The failure of negotiated management tactics led police departments to change their strategic approaches to protest response.

“They started going toward a strategic incapacitation strategy … which, included doing more intelligence work,” Geron explained. Within this strategy, law enforcement looked closely at the leadership of a potentially contentious protest group.

“Does this guy have any warrants for his arrest? Is he wanted for something? What else is he doing wrong? [If they find something], they can strategically remove him, say a day before his demonstration or the day of it,” Geron explained.

Strategic incapacitation is part of a comprehensive strategy designed to help police departments enforce government control of public spaces and, when necessary, restrict access to public property, which was another of the issues that Geron explored in his analysis.  

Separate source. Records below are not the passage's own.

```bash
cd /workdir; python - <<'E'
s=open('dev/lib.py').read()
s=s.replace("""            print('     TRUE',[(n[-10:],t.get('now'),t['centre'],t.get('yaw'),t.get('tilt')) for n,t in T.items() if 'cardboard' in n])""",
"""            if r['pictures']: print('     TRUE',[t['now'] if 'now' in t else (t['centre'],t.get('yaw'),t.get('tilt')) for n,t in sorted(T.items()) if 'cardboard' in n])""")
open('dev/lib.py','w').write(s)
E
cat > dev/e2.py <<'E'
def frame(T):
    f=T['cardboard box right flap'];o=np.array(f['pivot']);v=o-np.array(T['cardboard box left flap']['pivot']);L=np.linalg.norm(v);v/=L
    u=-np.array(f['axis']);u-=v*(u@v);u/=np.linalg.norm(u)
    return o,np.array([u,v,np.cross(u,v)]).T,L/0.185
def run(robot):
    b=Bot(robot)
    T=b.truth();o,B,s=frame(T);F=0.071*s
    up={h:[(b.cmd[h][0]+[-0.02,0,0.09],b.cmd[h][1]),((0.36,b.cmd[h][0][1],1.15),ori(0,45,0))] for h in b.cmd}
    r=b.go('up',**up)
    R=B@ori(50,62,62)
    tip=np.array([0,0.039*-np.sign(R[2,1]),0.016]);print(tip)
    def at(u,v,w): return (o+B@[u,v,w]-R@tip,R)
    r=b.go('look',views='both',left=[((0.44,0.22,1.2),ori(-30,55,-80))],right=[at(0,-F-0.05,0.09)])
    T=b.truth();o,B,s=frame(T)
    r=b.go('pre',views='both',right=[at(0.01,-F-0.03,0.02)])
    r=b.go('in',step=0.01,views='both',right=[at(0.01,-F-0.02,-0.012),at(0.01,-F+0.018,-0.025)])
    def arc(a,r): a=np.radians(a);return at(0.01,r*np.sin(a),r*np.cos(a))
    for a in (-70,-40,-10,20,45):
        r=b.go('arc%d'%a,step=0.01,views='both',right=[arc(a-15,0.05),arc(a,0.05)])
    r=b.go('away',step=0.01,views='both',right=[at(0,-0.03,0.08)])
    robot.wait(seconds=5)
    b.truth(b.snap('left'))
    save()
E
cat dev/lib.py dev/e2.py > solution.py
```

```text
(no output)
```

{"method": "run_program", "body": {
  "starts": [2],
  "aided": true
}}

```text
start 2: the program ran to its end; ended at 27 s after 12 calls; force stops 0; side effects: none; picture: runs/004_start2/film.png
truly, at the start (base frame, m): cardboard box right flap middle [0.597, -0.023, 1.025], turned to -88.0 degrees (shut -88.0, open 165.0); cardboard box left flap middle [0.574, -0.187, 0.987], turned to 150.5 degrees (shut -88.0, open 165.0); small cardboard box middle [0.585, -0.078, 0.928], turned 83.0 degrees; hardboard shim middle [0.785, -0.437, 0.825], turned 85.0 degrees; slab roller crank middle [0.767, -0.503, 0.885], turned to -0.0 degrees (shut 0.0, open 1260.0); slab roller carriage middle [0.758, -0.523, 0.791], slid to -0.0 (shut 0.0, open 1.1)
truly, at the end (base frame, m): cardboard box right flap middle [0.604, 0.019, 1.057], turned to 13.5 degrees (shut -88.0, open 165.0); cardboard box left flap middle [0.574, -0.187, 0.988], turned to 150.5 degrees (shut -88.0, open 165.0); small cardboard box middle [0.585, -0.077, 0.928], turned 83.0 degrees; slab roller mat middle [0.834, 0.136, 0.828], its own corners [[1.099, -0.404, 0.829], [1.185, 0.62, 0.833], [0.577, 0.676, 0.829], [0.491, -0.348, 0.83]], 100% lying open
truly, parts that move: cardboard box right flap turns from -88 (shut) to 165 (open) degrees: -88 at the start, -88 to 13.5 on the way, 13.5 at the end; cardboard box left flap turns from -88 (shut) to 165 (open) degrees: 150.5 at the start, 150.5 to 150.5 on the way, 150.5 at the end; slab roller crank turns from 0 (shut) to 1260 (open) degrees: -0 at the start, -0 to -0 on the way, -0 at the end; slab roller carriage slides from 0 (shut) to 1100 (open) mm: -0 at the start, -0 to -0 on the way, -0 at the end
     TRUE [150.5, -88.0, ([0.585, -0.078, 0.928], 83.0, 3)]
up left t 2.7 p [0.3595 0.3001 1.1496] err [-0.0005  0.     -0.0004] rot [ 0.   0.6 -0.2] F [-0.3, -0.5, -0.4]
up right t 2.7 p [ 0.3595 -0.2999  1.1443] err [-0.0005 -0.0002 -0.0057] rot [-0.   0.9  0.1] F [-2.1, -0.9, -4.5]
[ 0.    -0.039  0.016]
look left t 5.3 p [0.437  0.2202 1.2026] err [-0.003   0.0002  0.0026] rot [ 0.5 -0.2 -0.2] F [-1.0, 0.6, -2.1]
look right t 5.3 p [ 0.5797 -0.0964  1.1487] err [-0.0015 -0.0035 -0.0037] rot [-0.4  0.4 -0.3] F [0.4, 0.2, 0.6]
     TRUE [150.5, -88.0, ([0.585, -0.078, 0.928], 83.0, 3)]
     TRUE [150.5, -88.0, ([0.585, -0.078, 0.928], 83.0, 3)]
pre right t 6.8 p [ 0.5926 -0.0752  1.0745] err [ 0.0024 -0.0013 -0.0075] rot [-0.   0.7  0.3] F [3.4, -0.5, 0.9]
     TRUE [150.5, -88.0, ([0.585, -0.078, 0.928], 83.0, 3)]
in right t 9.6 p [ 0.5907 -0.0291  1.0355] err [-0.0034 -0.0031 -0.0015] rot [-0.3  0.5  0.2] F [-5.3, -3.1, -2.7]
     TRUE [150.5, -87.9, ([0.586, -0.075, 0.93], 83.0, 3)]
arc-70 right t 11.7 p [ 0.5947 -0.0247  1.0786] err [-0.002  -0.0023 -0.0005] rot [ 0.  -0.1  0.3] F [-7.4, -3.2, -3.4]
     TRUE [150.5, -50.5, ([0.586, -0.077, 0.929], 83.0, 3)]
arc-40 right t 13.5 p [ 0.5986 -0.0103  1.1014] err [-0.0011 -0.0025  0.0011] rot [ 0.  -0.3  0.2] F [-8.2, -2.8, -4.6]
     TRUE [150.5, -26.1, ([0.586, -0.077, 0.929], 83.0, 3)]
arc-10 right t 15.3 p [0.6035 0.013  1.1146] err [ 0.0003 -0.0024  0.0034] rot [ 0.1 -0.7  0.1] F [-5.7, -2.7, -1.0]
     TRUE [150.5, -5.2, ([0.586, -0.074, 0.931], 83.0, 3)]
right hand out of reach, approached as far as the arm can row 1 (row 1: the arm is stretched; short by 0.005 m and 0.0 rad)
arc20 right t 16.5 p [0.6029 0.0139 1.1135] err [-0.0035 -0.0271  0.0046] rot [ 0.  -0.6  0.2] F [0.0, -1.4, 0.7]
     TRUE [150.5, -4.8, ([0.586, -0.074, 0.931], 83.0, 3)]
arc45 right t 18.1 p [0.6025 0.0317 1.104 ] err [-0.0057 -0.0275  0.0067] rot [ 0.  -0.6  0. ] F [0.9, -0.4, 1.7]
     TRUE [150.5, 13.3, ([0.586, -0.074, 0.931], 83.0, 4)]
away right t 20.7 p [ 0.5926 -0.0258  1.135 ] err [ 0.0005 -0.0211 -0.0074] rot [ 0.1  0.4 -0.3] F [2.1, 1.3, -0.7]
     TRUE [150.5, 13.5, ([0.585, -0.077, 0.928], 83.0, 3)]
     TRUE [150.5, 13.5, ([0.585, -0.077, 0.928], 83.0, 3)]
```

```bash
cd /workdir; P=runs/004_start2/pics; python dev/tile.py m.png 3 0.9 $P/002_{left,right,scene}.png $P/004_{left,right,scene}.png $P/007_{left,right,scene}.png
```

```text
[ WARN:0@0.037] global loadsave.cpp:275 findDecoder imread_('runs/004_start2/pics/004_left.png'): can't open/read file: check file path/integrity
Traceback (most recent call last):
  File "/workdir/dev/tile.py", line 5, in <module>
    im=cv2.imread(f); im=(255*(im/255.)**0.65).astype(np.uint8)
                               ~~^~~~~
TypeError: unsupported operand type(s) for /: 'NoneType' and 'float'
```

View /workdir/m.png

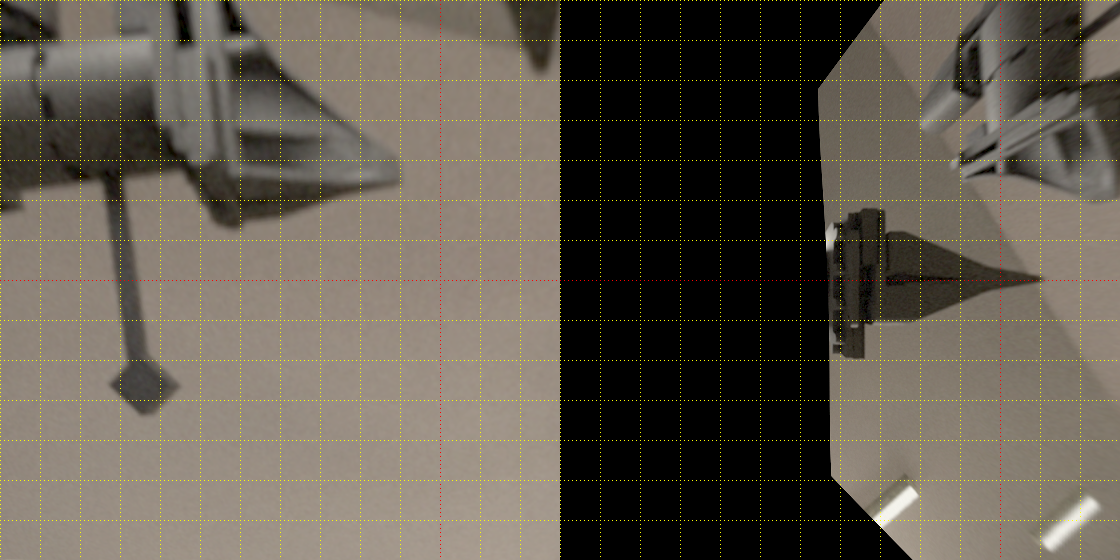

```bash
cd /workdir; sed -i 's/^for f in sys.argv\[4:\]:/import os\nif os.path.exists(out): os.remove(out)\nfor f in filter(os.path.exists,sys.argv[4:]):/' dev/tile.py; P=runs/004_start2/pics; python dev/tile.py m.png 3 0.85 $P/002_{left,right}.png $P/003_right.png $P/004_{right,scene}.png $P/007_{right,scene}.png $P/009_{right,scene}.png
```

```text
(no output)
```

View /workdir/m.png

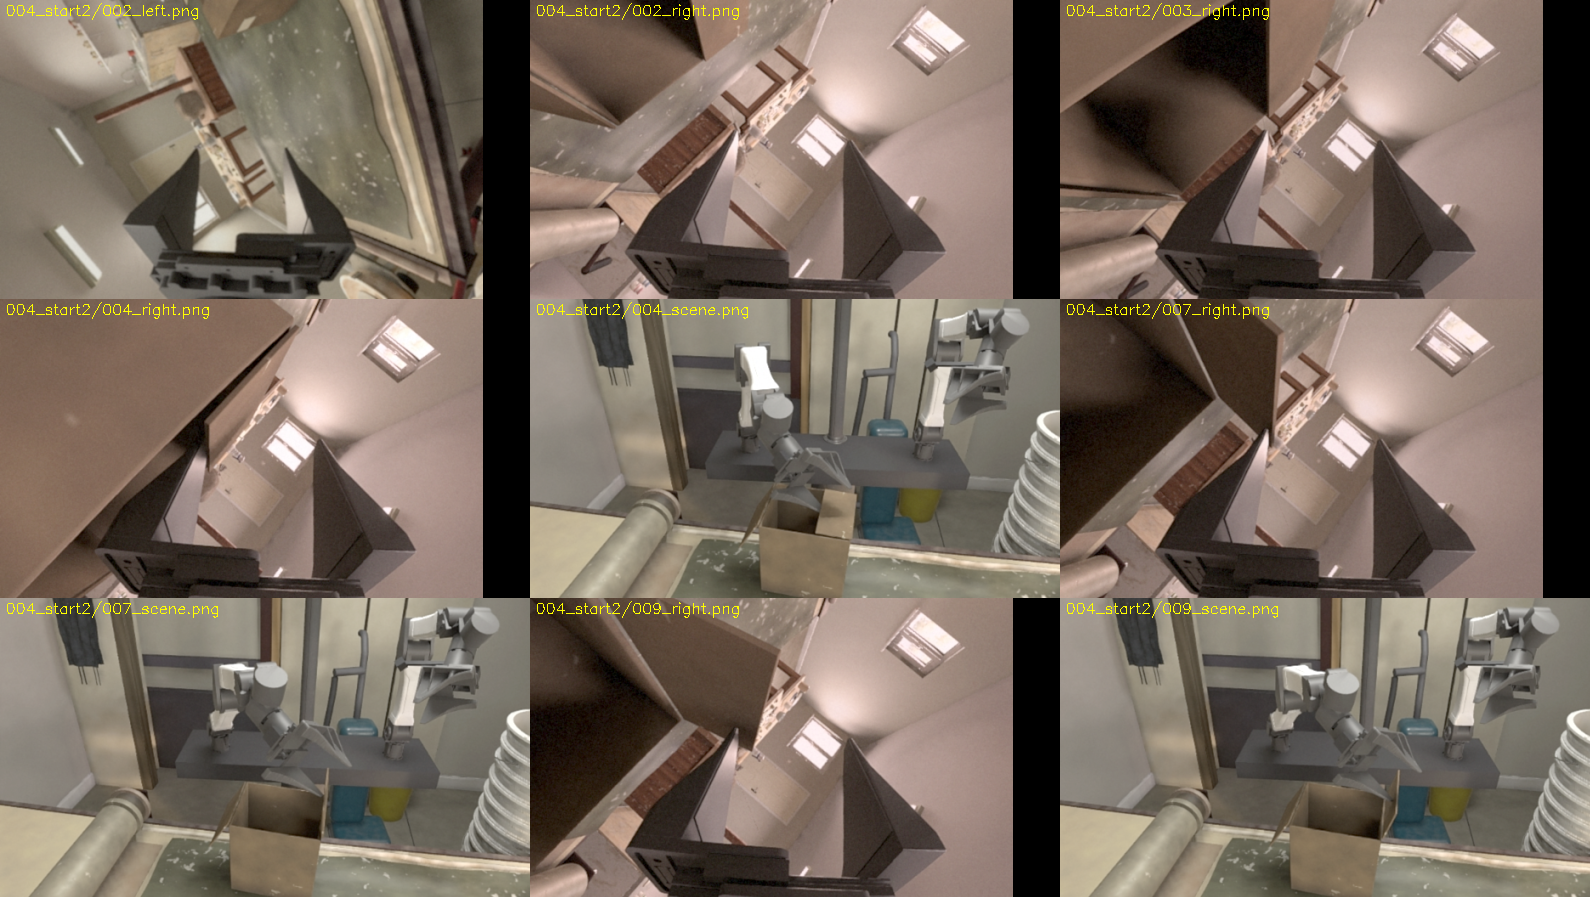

“In Dallas, the city refused to put up Porta Potties or collect [protestors] garbage unless it was placed in a particular receptacle,” said Geron. “They also restricted access to the restrooms in city hall to individuals other than those involved in the protests, which raised legal issues.”

Another area identified by Geron as a contributor to either the success or failure of police responses to long-term public protests was governance. Good governance he notes, is critical to an effective police response.

“If you look at Oakland for example, they lost their police chief in the middle of the protest and had an interim chief step in. They also had a mayor that wanted to allow the demonstrations and a city council, that in some instances, actually participated in them,” Geron explained. “They evicted the demonstrators only to allow them to come back, and then evicted them a second time.”

But perhaps the most controversial of the issues explored by Geron in his thesis was the militarization of police forces and the use of military tactics by law enforcement, ranging from the employment of snipers to the deployment of tactical combat vehicles.

“Oakland police began to come across in a very heavy-handed manner. During some of the very first demonstrations, they put riot gear on and took a very hard line stance in both their dress and their actions,” said Geron.

In noting the effects of presenting a military posture to protestors engaged in acts of civil disobedience, Geron points to the work of psychologist Phillip Zimbardo and his famed Stanford Prison experiment, which Geron believes sheds light into the actions of both police and protestors.

“[Zimbardo] created a situation where normal, everyday college students were placed in a position of authority over other people,”Geron explained. “Then he watched as the situations in which the students were placed, contributed to the degradation of their actions, their morals, and their ability to mistreat other human beings … It’s really not a case of bad apples. It's a case of bad barrels that people allow to exist.

“When you take Zimbardo’s argument and look at what Oakland did, and then evaluate it by looking at the concept of deindividuation, things start to make sense. If I put you in riot gear, and I put you on a line with a hundred other officers dressed exactly like you, you all look alike and you begin to, in many ways, all act alike. You lose some of your individual characteristics and you begin acting like a group – much like the military does. If you do that, you have to expect human behavior to change,” said Geron.

Geron’s work continues to garner attention in light of ongoing protests around the nation. Ultimately, he hopes that his work will eventually lead to greater cooperation, and both effective and humane responses to acts of civil disobedience. In the end, he says, protecting the rights of protestors to be heard, while ensuring the safety of the men and women tasked with responding to them, is paramount.